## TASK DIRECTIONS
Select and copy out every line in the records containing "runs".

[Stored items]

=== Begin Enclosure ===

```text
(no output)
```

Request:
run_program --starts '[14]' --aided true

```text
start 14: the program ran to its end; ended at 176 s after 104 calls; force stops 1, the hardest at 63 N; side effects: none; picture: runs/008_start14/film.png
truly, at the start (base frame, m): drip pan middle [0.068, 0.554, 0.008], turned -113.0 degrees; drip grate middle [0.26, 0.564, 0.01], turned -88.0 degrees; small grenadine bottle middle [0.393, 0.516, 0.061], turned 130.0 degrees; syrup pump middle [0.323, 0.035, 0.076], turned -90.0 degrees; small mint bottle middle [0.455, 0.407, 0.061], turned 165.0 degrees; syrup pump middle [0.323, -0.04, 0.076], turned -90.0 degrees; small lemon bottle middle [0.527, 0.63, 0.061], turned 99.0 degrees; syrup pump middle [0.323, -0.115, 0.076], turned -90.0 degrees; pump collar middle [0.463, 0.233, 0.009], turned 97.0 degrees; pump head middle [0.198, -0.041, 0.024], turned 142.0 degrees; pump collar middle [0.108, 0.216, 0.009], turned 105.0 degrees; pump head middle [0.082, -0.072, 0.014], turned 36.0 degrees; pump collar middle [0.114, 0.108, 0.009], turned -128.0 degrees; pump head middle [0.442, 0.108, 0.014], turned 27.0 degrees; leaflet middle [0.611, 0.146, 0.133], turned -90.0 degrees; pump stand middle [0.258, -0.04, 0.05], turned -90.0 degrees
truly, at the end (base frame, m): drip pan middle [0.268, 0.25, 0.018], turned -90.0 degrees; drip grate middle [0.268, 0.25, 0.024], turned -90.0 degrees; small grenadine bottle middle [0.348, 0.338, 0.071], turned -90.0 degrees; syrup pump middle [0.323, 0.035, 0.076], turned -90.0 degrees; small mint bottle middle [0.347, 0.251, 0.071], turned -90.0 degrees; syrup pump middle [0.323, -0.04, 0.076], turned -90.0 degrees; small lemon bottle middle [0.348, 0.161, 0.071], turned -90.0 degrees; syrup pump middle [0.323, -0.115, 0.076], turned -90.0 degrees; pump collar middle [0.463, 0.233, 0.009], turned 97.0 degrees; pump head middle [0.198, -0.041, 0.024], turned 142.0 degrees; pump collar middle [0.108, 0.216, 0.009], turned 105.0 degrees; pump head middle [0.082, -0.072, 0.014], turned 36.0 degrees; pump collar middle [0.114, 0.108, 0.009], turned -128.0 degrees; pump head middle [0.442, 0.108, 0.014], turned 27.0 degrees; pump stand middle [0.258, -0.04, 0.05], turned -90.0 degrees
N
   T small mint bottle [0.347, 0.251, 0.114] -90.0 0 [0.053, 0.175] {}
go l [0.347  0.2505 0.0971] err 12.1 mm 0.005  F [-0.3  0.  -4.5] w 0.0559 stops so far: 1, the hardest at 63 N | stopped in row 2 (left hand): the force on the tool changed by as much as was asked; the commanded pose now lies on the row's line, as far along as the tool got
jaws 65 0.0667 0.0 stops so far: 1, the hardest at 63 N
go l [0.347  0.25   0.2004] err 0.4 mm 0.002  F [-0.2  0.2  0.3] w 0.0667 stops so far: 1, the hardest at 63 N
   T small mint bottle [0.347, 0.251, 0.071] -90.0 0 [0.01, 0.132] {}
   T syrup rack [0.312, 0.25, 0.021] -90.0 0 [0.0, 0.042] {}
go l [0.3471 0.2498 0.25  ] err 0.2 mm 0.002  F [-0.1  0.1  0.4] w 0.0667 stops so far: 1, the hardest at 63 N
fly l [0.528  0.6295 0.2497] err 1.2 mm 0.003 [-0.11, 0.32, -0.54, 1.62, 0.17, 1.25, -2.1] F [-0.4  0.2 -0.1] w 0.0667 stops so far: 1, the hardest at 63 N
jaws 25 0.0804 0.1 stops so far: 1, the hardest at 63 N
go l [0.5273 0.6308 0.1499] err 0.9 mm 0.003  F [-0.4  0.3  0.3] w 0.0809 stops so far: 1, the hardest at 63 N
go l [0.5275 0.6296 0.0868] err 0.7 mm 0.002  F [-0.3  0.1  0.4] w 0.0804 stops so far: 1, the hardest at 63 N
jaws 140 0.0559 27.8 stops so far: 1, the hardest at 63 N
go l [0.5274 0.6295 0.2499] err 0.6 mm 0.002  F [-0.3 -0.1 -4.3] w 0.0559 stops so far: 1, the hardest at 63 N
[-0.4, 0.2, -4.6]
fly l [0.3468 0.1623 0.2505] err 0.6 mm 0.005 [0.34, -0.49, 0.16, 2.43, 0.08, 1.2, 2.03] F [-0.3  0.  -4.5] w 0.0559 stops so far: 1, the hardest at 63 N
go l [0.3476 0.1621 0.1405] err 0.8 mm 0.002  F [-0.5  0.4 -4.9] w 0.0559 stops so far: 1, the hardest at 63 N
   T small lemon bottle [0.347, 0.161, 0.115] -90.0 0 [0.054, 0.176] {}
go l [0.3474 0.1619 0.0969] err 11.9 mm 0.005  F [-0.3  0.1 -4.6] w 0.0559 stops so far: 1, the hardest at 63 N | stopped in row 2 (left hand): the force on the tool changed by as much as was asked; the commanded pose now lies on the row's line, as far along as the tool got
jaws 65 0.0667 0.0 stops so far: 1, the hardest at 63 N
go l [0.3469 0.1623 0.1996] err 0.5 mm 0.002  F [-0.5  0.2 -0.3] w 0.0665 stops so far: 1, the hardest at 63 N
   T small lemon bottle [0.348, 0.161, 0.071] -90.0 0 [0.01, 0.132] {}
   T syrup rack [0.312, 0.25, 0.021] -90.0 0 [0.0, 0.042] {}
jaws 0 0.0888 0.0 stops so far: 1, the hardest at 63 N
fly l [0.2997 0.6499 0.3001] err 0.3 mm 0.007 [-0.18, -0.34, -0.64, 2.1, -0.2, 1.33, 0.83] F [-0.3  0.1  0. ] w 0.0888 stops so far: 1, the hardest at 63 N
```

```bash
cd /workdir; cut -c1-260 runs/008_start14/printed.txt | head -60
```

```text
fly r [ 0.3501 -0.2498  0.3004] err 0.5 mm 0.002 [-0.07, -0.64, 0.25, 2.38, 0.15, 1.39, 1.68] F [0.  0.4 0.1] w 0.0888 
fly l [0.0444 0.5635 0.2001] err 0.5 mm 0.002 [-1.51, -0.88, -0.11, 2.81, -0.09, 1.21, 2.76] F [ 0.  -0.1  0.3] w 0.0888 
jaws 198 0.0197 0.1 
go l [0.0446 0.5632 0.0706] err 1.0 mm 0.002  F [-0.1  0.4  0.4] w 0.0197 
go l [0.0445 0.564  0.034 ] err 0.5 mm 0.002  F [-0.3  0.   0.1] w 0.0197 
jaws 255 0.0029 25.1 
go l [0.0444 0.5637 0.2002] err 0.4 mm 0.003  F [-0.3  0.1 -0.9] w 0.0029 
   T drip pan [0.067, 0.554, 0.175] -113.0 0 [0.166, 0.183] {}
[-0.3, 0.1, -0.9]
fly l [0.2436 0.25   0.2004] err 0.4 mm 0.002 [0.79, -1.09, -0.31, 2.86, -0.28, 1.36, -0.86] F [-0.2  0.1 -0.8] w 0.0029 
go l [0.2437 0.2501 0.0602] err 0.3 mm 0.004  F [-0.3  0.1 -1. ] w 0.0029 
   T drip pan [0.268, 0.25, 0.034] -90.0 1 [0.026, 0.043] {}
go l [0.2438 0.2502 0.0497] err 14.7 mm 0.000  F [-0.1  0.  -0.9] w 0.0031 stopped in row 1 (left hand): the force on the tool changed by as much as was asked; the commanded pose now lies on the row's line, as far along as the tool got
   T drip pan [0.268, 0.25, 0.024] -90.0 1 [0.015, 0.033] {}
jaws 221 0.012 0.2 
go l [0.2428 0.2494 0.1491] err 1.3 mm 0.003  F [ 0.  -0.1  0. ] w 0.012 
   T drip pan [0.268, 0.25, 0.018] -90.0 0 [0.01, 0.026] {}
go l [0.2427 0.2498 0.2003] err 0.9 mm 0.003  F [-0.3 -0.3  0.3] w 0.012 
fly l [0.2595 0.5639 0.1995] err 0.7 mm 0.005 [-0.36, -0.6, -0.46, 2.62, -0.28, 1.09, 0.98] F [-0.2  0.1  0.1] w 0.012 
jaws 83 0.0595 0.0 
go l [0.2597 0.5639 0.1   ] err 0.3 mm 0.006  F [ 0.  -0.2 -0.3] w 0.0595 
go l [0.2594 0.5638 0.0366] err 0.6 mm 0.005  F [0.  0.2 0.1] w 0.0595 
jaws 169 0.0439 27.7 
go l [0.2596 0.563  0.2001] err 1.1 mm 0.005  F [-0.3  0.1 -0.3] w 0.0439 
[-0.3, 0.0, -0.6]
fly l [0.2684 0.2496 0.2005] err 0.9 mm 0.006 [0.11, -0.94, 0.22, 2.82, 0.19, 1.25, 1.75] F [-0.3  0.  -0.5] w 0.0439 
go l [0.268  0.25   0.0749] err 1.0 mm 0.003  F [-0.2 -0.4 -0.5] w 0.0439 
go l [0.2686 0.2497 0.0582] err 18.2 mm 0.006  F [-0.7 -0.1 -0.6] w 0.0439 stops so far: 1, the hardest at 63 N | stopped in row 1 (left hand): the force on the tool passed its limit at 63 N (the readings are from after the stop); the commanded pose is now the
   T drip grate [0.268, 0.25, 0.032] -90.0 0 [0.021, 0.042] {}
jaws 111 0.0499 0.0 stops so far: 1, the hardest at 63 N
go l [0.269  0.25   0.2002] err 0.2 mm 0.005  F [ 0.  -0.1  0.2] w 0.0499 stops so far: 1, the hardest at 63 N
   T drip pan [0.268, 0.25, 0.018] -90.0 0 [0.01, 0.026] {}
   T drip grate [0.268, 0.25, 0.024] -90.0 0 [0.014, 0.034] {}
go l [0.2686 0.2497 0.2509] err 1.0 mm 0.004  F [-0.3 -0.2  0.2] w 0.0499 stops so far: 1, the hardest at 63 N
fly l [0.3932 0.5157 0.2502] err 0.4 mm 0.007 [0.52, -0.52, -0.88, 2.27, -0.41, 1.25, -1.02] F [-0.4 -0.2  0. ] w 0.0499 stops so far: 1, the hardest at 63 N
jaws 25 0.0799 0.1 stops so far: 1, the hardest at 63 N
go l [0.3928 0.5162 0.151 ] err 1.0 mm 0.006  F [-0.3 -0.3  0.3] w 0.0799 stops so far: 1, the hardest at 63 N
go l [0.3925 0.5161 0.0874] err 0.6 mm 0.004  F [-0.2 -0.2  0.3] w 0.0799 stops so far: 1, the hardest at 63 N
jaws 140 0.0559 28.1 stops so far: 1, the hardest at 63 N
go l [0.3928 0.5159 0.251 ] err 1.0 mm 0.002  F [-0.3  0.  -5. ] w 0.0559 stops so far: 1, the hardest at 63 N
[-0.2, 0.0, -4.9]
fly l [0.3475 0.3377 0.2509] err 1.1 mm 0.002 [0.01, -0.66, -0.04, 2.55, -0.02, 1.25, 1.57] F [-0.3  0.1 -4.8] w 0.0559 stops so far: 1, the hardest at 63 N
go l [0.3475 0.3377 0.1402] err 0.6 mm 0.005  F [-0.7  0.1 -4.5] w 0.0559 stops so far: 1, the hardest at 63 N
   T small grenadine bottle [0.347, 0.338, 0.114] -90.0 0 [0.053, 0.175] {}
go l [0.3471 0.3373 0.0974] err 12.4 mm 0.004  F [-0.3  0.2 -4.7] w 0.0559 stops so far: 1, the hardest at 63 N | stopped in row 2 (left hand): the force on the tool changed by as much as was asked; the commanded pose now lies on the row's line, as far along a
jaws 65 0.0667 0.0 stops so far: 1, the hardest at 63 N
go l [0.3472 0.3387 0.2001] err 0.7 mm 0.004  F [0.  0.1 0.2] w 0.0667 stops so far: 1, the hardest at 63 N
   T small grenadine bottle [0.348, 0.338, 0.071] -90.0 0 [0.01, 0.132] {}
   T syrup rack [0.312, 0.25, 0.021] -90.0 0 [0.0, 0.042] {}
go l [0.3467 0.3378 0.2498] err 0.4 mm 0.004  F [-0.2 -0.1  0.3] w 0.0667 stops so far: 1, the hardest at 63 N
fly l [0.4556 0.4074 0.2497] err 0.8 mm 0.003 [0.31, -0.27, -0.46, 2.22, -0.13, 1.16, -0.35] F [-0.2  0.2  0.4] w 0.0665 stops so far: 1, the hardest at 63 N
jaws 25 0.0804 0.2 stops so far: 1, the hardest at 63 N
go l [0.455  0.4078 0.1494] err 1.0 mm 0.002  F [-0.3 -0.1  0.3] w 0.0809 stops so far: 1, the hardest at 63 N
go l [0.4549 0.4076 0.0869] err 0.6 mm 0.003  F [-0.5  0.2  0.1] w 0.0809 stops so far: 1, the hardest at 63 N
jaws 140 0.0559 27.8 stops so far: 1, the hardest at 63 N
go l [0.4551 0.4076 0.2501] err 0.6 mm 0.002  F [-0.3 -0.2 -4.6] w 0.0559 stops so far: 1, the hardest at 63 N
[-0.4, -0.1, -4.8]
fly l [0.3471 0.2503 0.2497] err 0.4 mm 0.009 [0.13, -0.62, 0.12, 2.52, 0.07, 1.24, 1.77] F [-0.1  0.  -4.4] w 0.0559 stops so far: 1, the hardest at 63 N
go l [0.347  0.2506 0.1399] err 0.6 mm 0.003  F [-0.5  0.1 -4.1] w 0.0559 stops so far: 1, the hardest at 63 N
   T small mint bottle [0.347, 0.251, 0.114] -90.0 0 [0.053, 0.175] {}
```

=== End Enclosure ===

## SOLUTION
start 14: the program ran to its end; ended at 176 s after 104 calls; force stops 1, the hardest at 63 N; side effects: none; picture: runs/008_start14/film.png
cd /workdir; cut -c1-260 runs/008_start14/printed.txt | head -60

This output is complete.